Hello friends, Hero here. We don't have a trailer to share with you this week. Instead I'm popping in to let you know that we're due another break here at Monstrous HQ. We're taking two weeks off so there'll be no episode on March 29th or April 5th, but we'll be back with Episode 17 on April 12th. Until then, look after yourselves and enjoy the episode.

[Title music: rhythmic electronic folk.]

H.R. Owen

Travelling Light: Episode Sixteen.

[The music fades out.]

The Traveller

Entry EN85022-8: An interview with a Goritsay person regarding their charitable work aboard Makeba Station.

Key words: charity and alms; food and eating; Goritsay; interview; Makeba Station; waste and refuse

Notes:

What follows is an interview conducted with Kolpash, a representative of the Makeba Residents Gastronomical Committee.

The M.R.G.C. is an organisation dedicated to ensuring everyone in the Goritsay community has access to not healthy, not affordable, but interesting things to eat. Station administration is responsible for ensuring all residents and guests have enough to eat, and according to Kolpash they do a perfectly good job.

But there is a difference between eating to survive and eating to nourish yourself, body and soul – a difference that is particularly important in Goritsay culture. This is what Kolpash told me:

“Have you come across many Goritsay before? No? In that case, allow me to give a little context. As a species, we enjoy a significantly more robust digestive system than most. We can eat things – and enjoy them – that most people couldn't even chew, much less digest.

Of course we can get along with the basic food rations entitled to anyone else aboard Makeba, and we certainly enjoy trying dishes from the cultures of our neighbours. But really, if you could eat anything, why would limit yourself to food?

Goritsay eating culture values difference more than anything else. It's not just depressing to have to eat the same things all the time, it really feels wrong, like we're not putting our natural gifts to good use.

We left our home planet so many generations ago, I'd say above half of the Goritsay you meet couldn't even point to it on a star map – I know I couldn't! Nowadays, we don't really go in for planets so much. We prefer stations or, failing that, behemoth class transports – generation ships, permanent mobile habitations, that sort of thing.

And the thing about that type of closed facility is that you have an awful headache figuring out what to do with your rubbish.

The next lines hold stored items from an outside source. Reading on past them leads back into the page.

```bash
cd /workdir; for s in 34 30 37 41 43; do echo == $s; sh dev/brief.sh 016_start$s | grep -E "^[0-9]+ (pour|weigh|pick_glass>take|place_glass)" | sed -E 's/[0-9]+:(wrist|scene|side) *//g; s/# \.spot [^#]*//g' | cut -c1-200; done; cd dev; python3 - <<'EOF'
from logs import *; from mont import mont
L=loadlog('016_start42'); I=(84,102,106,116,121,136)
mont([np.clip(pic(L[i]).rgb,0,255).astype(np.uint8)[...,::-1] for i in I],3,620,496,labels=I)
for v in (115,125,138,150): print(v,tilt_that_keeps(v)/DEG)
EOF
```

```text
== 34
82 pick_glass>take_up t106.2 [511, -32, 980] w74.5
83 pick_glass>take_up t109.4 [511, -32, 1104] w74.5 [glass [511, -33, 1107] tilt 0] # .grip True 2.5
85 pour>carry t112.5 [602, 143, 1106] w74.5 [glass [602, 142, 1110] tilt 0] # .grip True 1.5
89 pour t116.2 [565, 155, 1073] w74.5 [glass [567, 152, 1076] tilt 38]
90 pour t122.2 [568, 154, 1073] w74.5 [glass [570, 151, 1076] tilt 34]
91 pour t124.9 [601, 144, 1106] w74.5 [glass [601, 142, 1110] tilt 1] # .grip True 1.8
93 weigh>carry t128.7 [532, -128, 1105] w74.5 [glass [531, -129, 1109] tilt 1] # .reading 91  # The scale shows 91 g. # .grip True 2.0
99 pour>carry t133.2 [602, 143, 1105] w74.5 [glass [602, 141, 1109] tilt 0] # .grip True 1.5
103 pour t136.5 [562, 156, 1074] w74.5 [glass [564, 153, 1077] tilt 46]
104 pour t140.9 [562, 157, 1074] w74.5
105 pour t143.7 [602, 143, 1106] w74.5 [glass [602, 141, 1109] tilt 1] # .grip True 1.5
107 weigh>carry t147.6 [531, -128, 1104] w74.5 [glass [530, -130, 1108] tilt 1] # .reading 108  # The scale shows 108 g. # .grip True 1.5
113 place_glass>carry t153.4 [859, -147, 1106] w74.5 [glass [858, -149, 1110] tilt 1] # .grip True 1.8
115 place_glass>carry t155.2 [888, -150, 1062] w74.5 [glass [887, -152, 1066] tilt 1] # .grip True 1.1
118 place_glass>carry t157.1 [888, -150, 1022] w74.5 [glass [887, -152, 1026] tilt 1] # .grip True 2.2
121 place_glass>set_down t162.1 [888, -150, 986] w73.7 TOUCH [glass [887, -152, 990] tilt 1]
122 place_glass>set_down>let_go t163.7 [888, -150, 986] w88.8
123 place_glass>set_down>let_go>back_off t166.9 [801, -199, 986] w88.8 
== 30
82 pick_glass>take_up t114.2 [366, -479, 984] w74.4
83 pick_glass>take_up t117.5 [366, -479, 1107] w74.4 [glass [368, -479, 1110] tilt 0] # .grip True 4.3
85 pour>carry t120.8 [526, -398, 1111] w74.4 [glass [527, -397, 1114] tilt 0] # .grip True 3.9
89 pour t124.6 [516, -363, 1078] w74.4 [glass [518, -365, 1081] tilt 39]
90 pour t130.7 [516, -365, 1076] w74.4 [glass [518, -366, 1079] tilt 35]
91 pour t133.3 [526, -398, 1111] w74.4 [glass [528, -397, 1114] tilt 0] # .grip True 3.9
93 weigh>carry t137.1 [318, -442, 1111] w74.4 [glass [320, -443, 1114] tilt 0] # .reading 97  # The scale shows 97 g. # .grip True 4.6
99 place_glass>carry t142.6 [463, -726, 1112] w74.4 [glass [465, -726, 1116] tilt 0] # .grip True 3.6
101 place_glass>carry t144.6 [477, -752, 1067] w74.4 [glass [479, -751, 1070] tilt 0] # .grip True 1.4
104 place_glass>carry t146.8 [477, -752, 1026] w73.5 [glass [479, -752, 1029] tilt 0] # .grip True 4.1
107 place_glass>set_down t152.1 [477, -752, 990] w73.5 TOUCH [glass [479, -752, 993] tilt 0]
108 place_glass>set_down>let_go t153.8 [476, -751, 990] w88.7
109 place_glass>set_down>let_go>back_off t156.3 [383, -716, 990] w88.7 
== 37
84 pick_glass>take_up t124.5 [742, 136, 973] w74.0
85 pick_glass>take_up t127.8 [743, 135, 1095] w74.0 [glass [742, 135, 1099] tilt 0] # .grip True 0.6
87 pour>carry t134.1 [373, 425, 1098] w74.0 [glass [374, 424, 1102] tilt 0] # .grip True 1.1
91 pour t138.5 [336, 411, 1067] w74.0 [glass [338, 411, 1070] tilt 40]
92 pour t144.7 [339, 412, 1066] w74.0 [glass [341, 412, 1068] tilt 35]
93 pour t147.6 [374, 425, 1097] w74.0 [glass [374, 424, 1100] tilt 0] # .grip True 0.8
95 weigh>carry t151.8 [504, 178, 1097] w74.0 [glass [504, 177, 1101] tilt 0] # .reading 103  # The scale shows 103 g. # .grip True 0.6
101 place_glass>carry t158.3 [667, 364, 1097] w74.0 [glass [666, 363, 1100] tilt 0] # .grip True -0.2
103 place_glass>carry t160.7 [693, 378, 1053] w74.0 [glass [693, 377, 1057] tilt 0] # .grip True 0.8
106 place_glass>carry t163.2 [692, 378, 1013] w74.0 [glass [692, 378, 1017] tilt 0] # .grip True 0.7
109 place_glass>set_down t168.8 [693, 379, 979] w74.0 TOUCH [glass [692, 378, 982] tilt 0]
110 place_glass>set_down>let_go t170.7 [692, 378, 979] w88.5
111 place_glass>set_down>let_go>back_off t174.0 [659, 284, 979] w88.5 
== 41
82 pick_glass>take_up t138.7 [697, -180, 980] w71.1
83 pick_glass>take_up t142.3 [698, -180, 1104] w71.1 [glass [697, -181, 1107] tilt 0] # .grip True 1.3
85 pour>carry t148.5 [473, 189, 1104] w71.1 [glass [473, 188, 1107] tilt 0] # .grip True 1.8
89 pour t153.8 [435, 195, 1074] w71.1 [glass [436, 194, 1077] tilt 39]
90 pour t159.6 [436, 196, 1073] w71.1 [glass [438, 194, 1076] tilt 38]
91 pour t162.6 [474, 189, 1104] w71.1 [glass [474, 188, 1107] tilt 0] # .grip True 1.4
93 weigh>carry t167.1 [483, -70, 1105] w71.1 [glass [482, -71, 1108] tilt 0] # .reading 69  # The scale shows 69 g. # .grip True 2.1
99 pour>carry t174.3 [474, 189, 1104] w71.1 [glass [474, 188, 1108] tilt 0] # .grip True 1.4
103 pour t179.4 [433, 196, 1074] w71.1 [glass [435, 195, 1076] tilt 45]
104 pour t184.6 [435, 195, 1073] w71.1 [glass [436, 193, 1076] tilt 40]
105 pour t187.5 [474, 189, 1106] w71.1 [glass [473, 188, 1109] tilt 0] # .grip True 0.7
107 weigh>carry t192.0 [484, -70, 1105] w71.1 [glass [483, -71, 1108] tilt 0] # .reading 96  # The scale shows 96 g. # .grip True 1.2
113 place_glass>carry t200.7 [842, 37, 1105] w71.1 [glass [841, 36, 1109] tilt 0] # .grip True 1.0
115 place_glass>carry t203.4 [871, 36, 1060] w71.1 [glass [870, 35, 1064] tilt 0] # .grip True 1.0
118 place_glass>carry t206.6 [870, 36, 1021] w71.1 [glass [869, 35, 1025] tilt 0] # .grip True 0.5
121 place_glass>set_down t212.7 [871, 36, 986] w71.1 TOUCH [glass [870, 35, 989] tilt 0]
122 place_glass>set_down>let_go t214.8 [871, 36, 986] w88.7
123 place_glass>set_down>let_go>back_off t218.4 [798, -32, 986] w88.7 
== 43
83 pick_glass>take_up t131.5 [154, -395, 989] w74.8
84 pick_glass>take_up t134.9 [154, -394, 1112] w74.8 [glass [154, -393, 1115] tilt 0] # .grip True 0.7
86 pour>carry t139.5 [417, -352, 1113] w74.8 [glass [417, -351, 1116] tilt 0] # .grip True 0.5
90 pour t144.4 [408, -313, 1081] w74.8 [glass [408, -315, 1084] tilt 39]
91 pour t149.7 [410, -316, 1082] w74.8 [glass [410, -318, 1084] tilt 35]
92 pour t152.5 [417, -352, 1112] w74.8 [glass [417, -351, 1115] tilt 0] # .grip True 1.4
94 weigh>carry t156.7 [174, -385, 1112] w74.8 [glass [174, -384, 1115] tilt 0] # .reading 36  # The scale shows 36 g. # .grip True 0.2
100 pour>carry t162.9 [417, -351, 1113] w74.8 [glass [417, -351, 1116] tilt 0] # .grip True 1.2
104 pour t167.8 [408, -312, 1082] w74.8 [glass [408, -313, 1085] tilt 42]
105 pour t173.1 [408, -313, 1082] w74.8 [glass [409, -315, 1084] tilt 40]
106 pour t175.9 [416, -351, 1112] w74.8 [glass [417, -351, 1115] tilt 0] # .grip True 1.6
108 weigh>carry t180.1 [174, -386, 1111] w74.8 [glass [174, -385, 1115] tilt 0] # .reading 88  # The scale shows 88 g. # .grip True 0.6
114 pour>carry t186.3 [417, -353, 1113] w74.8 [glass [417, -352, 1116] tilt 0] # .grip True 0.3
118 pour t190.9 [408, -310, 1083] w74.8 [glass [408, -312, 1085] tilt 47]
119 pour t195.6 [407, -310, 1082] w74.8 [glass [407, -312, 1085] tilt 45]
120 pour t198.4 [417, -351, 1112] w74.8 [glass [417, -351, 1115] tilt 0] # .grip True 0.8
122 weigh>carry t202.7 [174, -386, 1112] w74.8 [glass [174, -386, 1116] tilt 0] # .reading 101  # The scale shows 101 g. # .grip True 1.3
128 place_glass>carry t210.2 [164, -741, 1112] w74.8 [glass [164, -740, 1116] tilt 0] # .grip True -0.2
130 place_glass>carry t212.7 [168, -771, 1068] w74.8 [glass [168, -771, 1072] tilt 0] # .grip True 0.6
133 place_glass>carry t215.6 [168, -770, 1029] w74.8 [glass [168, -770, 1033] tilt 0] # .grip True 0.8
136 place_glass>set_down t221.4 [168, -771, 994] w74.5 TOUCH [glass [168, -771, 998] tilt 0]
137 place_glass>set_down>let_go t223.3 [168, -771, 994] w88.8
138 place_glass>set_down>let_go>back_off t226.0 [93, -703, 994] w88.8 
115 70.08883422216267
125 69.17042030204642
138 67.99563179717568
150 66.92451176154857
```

Recycler technology has come a long way since I was young, and people living on ships and stations long-term understand the need to reduce one's waste as much as possible.

But there's really only so far you can go in that direction, especially somewhere like Makeba, where you have a large permanent population as well as freighters, merchant vessels, pleasure cruisers and passenger ships docking every day. Docking, and very often emptying their refuse containers.

So, what are you supposed to do with all that rubbish? Well, if you're lucky enough to be a Goritsay, you eat it!

It works out rather marvellously, really. Station administration saves money and energy they'd otherwise have to waste processing refuse, and my fellows and I get all the most interesting things to eat.

Imagine for a moment the taste of a piece of damaged hull plating, dented and dinged after long years in the black, infused with the zinging tang of ozone, the residue of countless atmospheres unfolding on the tongue… [sighing] Fabulous!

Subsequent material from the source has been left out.